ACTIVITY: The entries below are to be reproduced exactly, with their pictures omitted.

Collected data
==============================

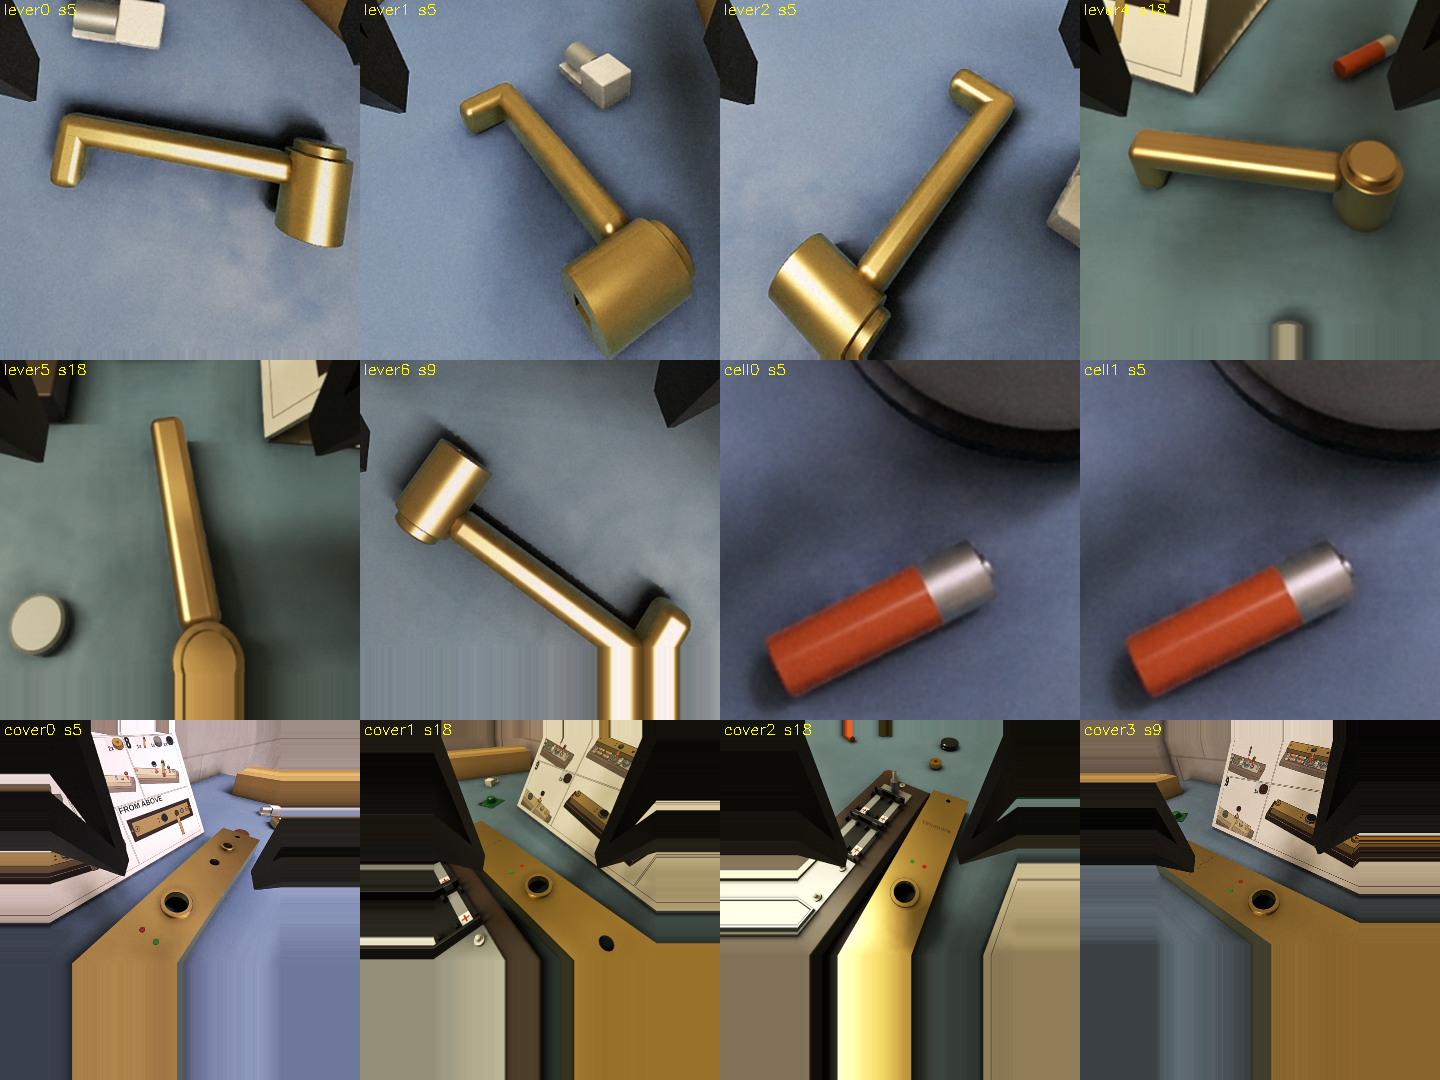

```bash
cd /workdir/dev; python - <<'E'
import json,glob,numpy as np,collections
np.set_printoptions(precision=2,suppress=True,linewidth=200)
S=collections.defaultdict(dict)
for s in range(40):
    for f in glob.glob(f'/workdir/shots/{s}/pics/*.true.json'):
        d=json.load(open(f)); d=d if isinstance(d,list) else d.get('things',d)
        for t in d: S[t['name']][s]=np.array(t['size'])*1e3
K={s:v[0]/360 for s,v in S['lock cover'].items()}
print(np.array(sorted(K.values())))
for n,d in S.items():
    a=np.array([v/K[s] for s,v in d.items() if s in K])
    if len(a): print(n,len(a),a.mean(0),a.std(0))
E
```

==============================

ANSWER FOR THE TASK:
```bash
cd /workdir/dev; python - <<'E'
import json,glob,numpy as np,collections
np.set_printoptions(precision=2,suppress=True,linewidth=200)
S=collections.defaultdict(dict)
for s in range(40):
    for f in glob.glob(f'/workdir/shots/{s}/pics/*.true.json'):
        d=json.load(open(f)); d=d if isinstance(d,list) else d.get('things',d)
        for t in d: S[t['name']][s]=np.array(t['size'])*1e3
K={s:v[0]/360 for s,v in S['lock cover'].items()}
print(np.array(sorted(K.values())))
for n,d in S.items():
    a=np.array([v/K[s] for s,v in d.items() if s in K])
    if len(a): print(n,len(a),a.mean(0),a.std(0))
E
```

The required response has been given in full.